At the end of February, between 21st and 26th, the third edition of the City and Science Biennial took place, organised by FECYT, the Ayuntamiento de Barcelona and the Círculo de Bellas Artes, with the collaboration of the Banco Sabadell Foundation. This edition invited us to reflect on how to draw on science, art and innovation to manage the challenges that our society faces in the contemporary world. It was the first edition of the event to take place in face-to-face format since Covid-19, a context that inspired its theme: life.

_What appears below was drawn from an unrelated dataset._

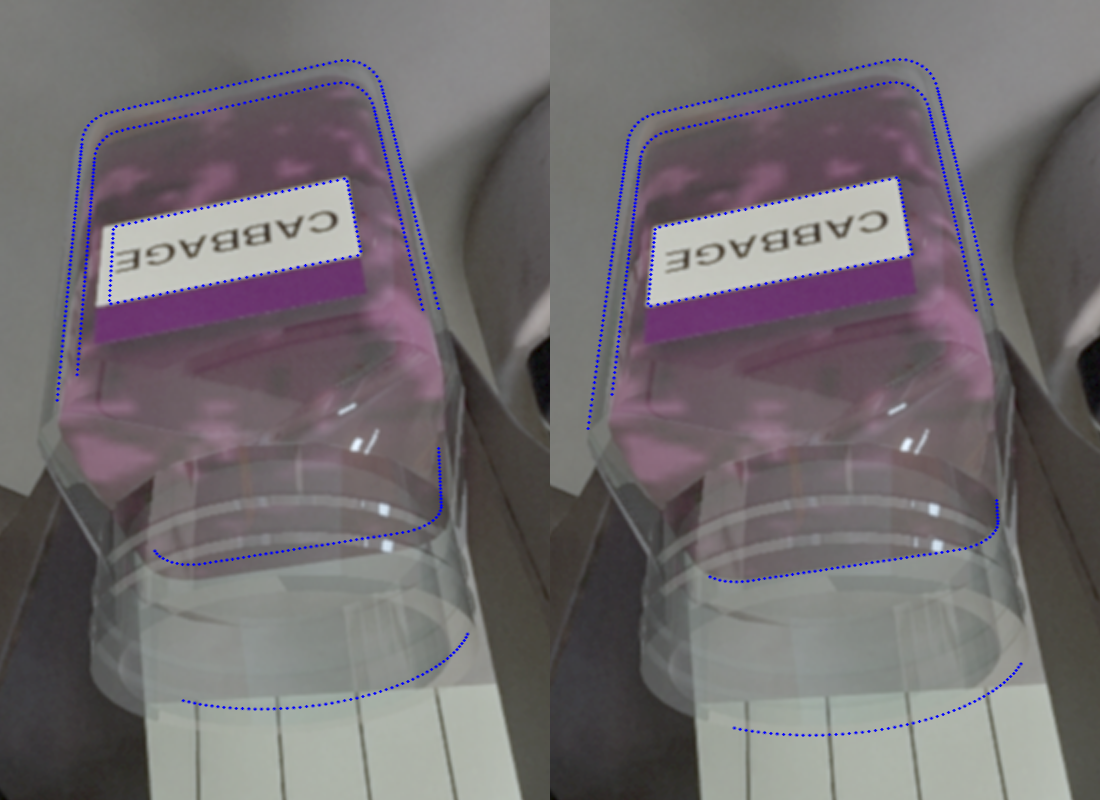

Specifically, the relationship our species has with the natural, human and digital environment, taking an active and proactive view of this science that promotes coexistence and that brings us closer to each other and drives us towards participation, whilst opening the door to greater citizen engagement.
For the first time, the Biennial took place simultaneously in Barcelona and Madrid, forging collaborative scientific and cultural links between these two cities. In Madrid, the event was well received by the public, with the participation of 3,500 people. Valerio Rocco, Director of Círculo de Bellas Artes, which accommodated the Biennial in Madrid, explains the background to the decision to share this edition of the event between these two cities “If they work together, Madrid and Barcelona are an unbeatable power in the scientific and cultural arenas, and one of the aims of this Biennial was to build a bridge between the two cities”.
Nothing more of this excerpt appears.